Monday, February 23, 2009

Erwin Blumenfeld: I Was Nothing But a Berliner, Dada Montages 1916 - 1933



The claim to the "invention" of montage has been made by many. Perhaps like the birth of photography, there were a few innovators unknowingly moving in the same direction from different points. The Dadaist Raoul Hausmann explained his "claim" about inventing photomontage in 1918 in his 1958 memoir. "In nearly every house there was to be found hanging on the wall a color lithograph depicting an infantryman in front of military barracks. In order to render this memento...more personal, a portrait photograph of the owner...had been glued in place of the head in the lithograph. It was like a thunderbolt: one could - I saw it instantaneously - make pictures entirely from cut up photographs."

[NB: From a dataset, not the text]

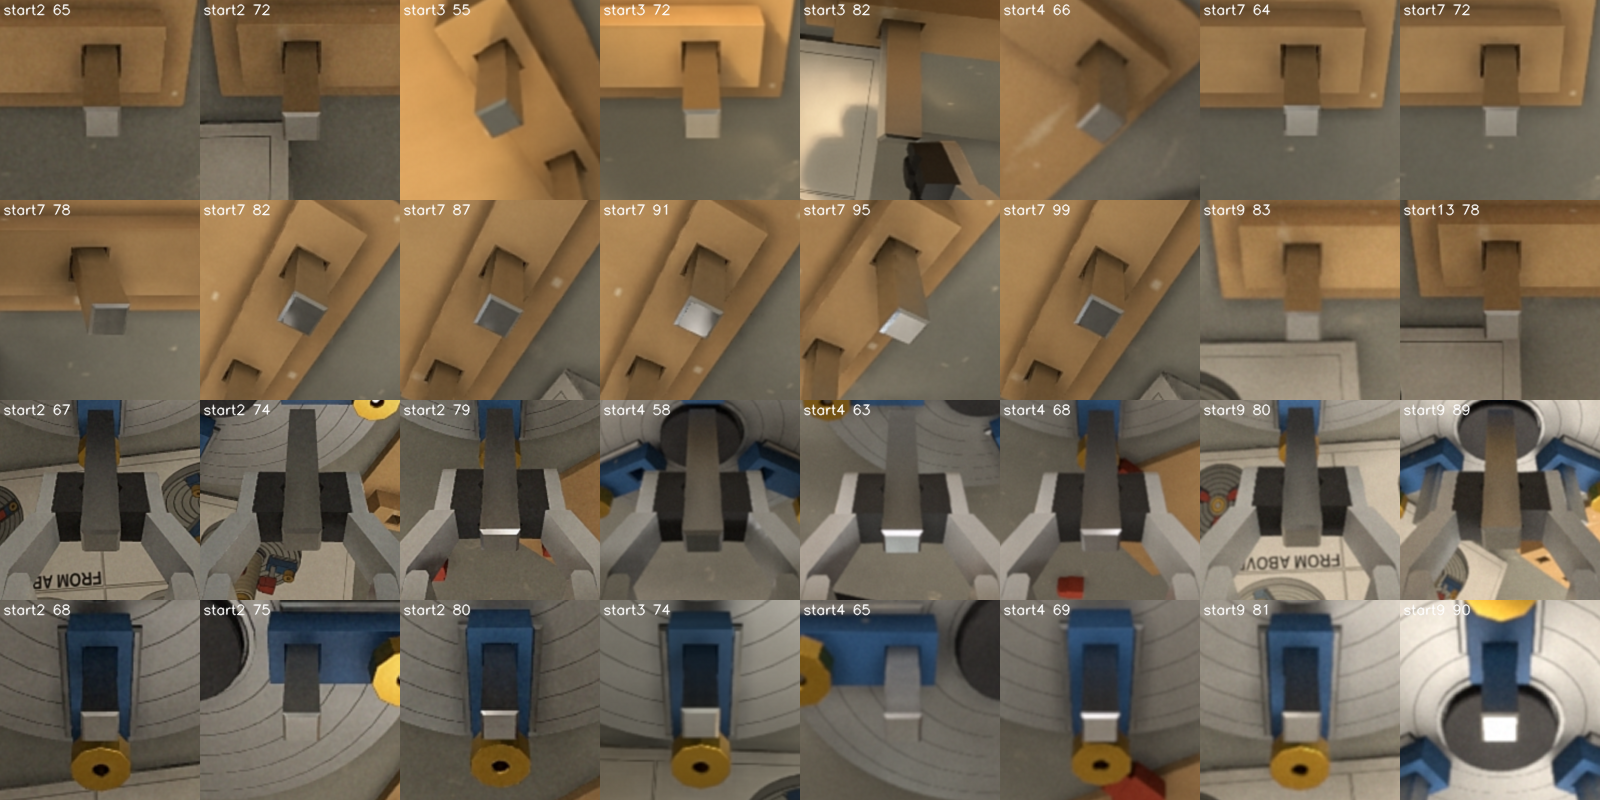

Hannah Hoch had a very similar moment of recognition upon seeing the same kind of technique where in an "amusing oleograph" in a fisherman's home, "...five soldiers in five different uniforms...upon whom the head of the fisherman's son had five times been glued. This naively kitschy oleograph hung in many German rooms as a memento of the son's service as a soldier." I guess the Dadaists were correct when in their manifesto they claimed that "anyone can Dada," making a fisherman ultimately responsible for inspiring the likes of Hausmann, Hoch, Heartfield, Grosz, Herzfeld, Baader, Dix, and Citroen.

Erwin Blumenfeld who was one of the most sought after fashion photographers of the 40s and 50s kept his early "Dada montages" that he produced between 1916 and 1933 mostly a secret. Never intending them to be for public viewing, he gave them as personal gifts or enclosed in love letters to his fiance. A new book by Hatje Cantz titled Erwin Blumenfeld: I Was Nothing But a Berliner, Dada Montages 1916 - 1933 explores this secret passion that predates the cited "inventors" of the medium.

His beginnings as a failed art dealer in Berlin shifted him towards the garment trade. His friendships with the likes of Walter Mehring, Paul Citroen and later George Grosz, fueled his own interests in painting, writing, and theater. His garment career was eventually bankrupted by the National Socialist seizure of power, forcing him back into the arts - an act that he later expressed gratitude towards Hitler for.

His early experiments were not strictly with photomontage but with brush and scissors. Using his talents as a painter, he combined images - photographs, paintings and drawings - often onto broadsheet posters allowing fragments of the underlying text to show through. These texts introduce the early thought towards the "ready-mades" that would disrupt the perception of art some years later.

Even though he was surrounded by the early Dadaists, and perhaps one by default himself and of some accomplishment, he is not once mentioned in the 500 page MoMA Dada book. In 1920, Paul Citroen mentioned Blumenfeld in regard to being a Dadaist in Richard Huelsenbeck's Dada Almanach, but Blumenfeld's aversion to being a part of groups may be the reason he was never officially associated with them. His aversion lay with the Dada movement's aspirations to globalization appeared to Blumenfeld as a negative German characteristic. Still, it is hard to not read the subtitle, I Was Nothing But a Berliner with dual meaning, perhaps referring more towards his de facto similarities in method with the Berlin dada group than a proud claim of nationality.

His tendency to inject cynicism and outrage into his montages during the second World War leads into direct comparison to Heartfield's work in the same vein. Images of Hitler with a skull for a face or with blood streaming from his eyes and mouth or a flight of fantasy to single handedly stop the dictator in Bloomfield vs. Hitler that depicts a plane flying over Hitler's head with a bomb strapped to the undercarriage that has Blumenfeld's name scrawled onto the side. (On the bomb is written Bloomfeld, but one of his stage names was Bloomfeld).

As a photographer Blumenfeld continued montage inspired techniques into the world of fashion and some of his creations that appeared in French Vogue reflect this. Some were repeated motifs that derive from his earlier montage. One series depicts women's fashion juxtaposed against cold industrial structures and arial cityscapes.

Erwin Blumenfeld: I Was Nothing But a Berliner is a well produced book in keeping with many of Hatje Cantz's publications. It is very text heavy but is interspersed with illustrations throughout. This isn't always my favorite approach as the work is constantly in competition with the layout but this approach may minimize a certain jumbled and disparate feel that the work has on the whole. He tried many things and, as I mentioned before, he didn't intend for much of this work to be viewed publicly so his freedom of expression and experimentation is what is to be enjoyed here. The texts by Helen Adkins give complete detail to his life and a fine look into this artist whose experiments placed him on parallel track to the more "well known" makers of montage of his time. "Who did what first" is not necessarily the question to be answered, "who accomplished what" is more interesting and Blumenfeld has finally found, through the efforts of this book, a deserving place in montage history as an innovator and a contender.